I did a lot of things this summer without blogging about them. One of those things was spend nearly three weeks with my family in Minnesota. I made it out to see a few friends while I was there, but spent most of my time chasing my adorably toddler-y niece around or drinking wine on my parents’ backyard deck. It was awesome. One night, the night before my mom and I were supposed to leave at like, 4:30 in the morning for an early flight to Huntsville, Alabama to spend a few days with some family, my dad and I stayed up until 1am drinking wine and volleying favorite songs and bands. I introduced him to The Black Keys, because I think he’d love it. We argued a little about Christine McVie vs. Stevie Nicks, (Stevie Nicks, all the way), but really everyone in that argument wins because, Fleetwood Mac. I went to bed around 1-something, and then got up with my mom the next morning super early go to spend some days in Alabama with the fam.
While in Minnesota, I had an exceptional evening and conversation with Meliss, one of my oldest, dearest, and most consistently-present-in-my-life friends, and THAT was wonderful. My high school BFF is now my sister’s teaching colleague and BFF, so I got to see her a few times and THAT was amazing (and I love that you two are so close!). But I mostly spent my time with my family (read: Natalie), and we spent the majority of THAT time making faces at each other. You know, in between the times I melted because she started calling me “My Doni,” AND YOU GUYS. I JUST CAN’T. She’s sooooo cuuuuuuute. Even when she’s picking her nose. Because she’s two, so she’s totally still allowed to do that.

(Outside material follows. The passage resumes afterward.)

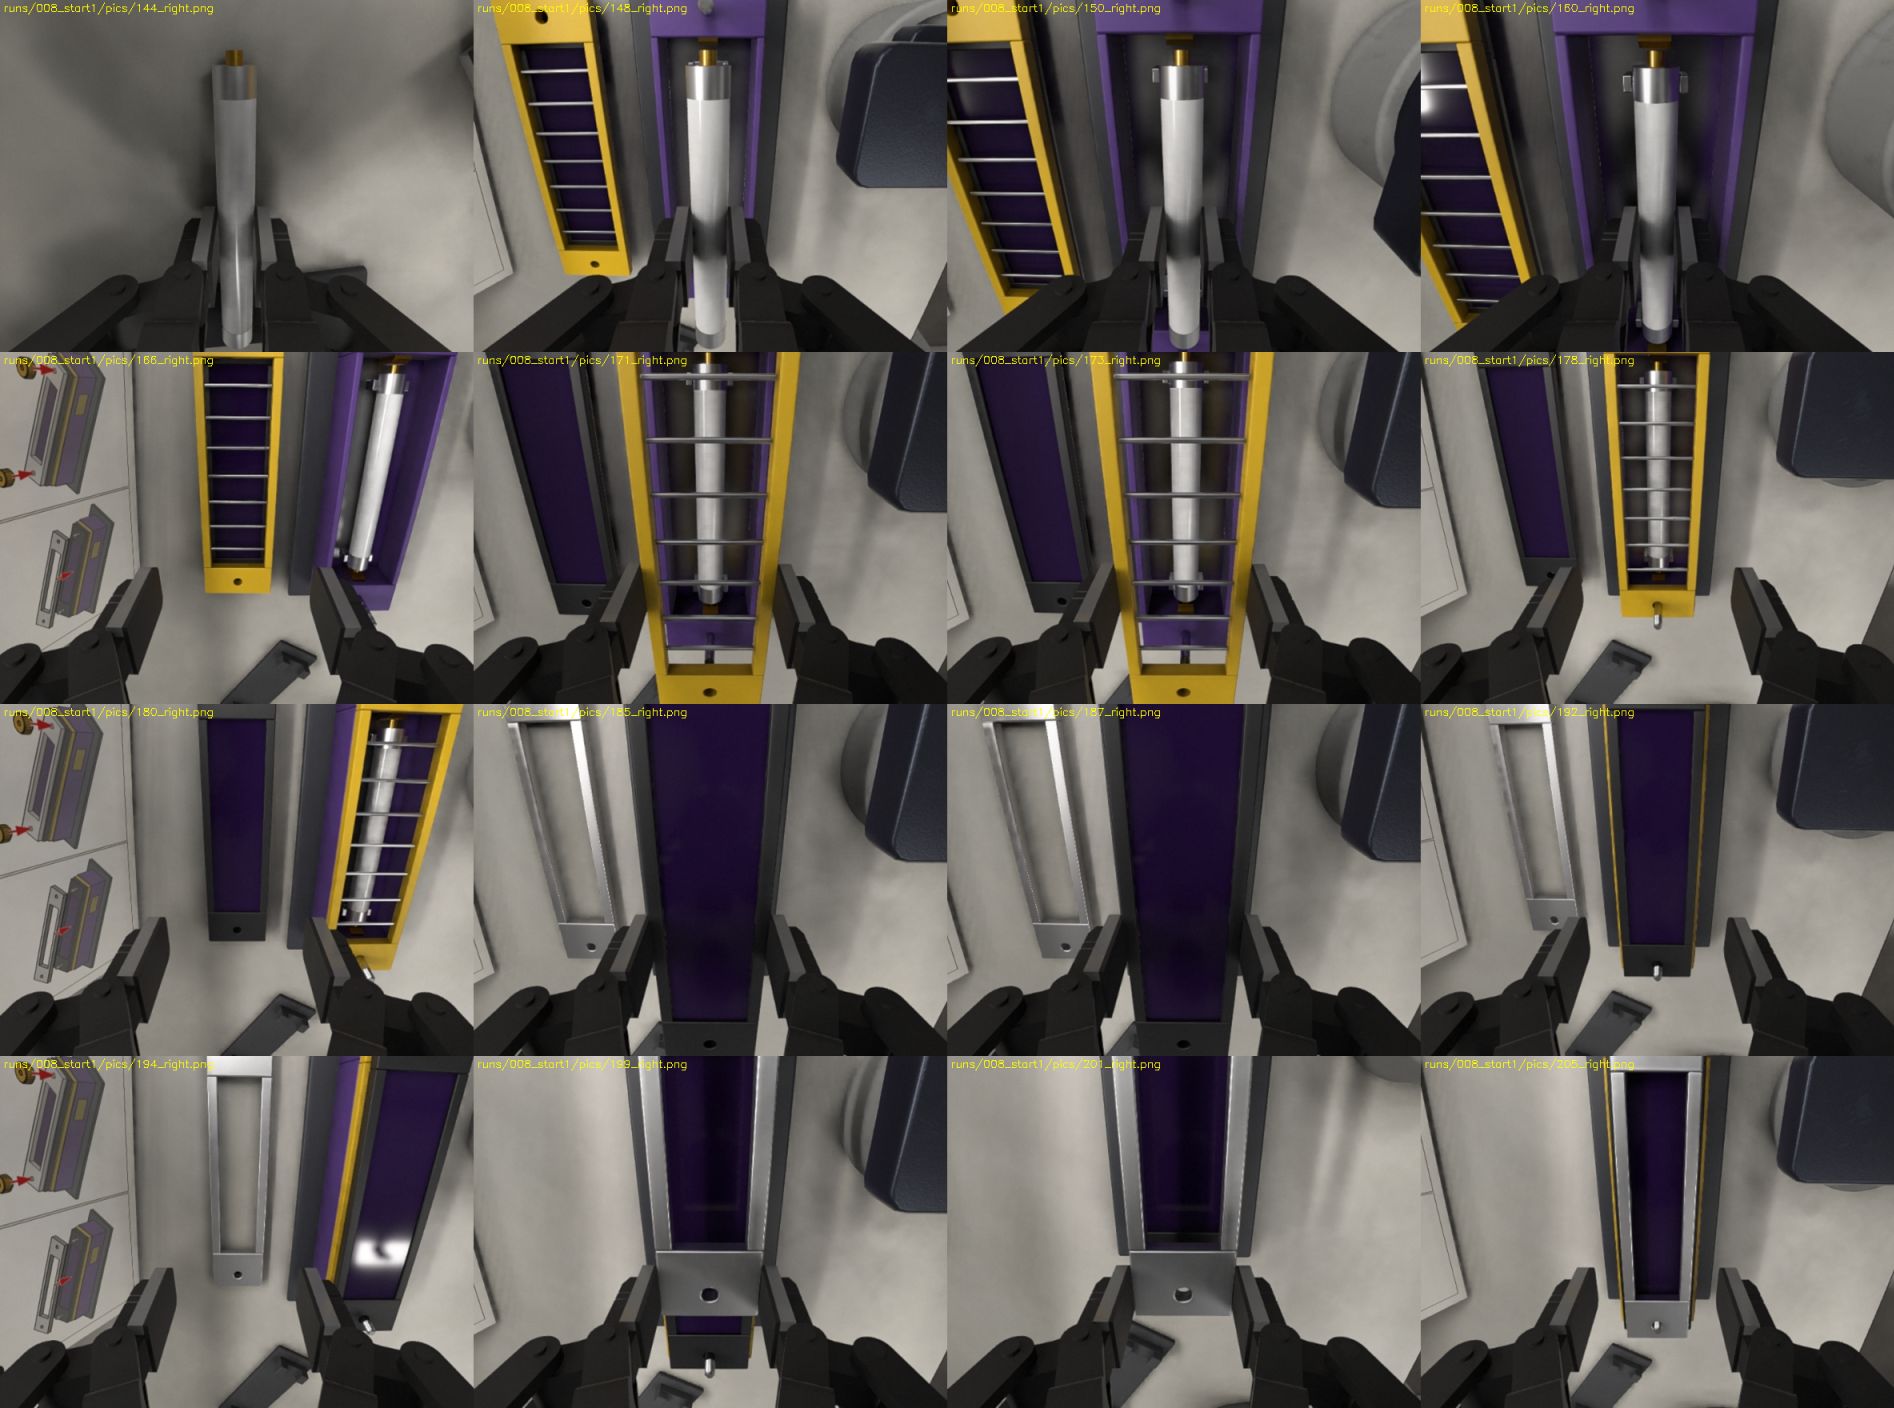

Let’s see. What else did I do this summer? I chopped all (like, ALL) of my hair off, and then dyed it purple. It’s faded to a nearly platinum-blonde-blue thing right now, and I like that, but next time I’m just going to go back to the blonde thing, because purple is super fun and all, but it’s time to settle in a little.
I spent five days in DC, which were delicious and amazing, because whiskey and Ke$ha and some of my best friends and favorite people live there, so that makes me really happy. I spent three days in Richmond with Terra and Megan, who I miss more than I have words for, eating tacos and donuts and drinking beer and whiskey and having feelings while drinking beer and whiskey and eating donuts, so THAT was awesome.
Then, I ran a half marathon (!!!), spent some time with Nicole and Amber (who always lift my soul to another place), spent a couple of days running around San Francisco with Rachael, and then really, really digging my claws back into Portland because while traveling and nomading and exploring are all really fun things I don’t plan to quit anytime soon, I realized this summer that my home now is Portland. I have a home in Minnesota, and I have roots that dig into Alabama, but Portland is home right now. Portland is a beautiful, delicious, crisp, artsy, weird, amazing, sexy home, and I’m so, so happy being here.
Sometimes I’m a little astounded by the depth of the relationships in my life. Sometimes, friends opened up to me in ways I didn’t expect, and sometimes I did, too. Vulnerability can be really, really hard. And it’s funny, because I’ve never considered myself a “private person.” Seriously, ask me anything, and I’ll tell you everything. But there are a super small handful of people to which I actually will volunteer information and feelings because vulnerability is scary, and if this summer taught me one thing? It’s that that’s ok. A lot of us feel that way.
I’m in an ok spot now. Sure, there’s room for growth, and sure there are things I’m still learning and figuring out.
So, yeah. That was my summer. My niece is the cutest, I changed up my hair, I fell madly in love with Portland, and I know the best people. And now? Now, I’m ready to get real cozy with fall.
Boots, scarves, and snuggles for everyone.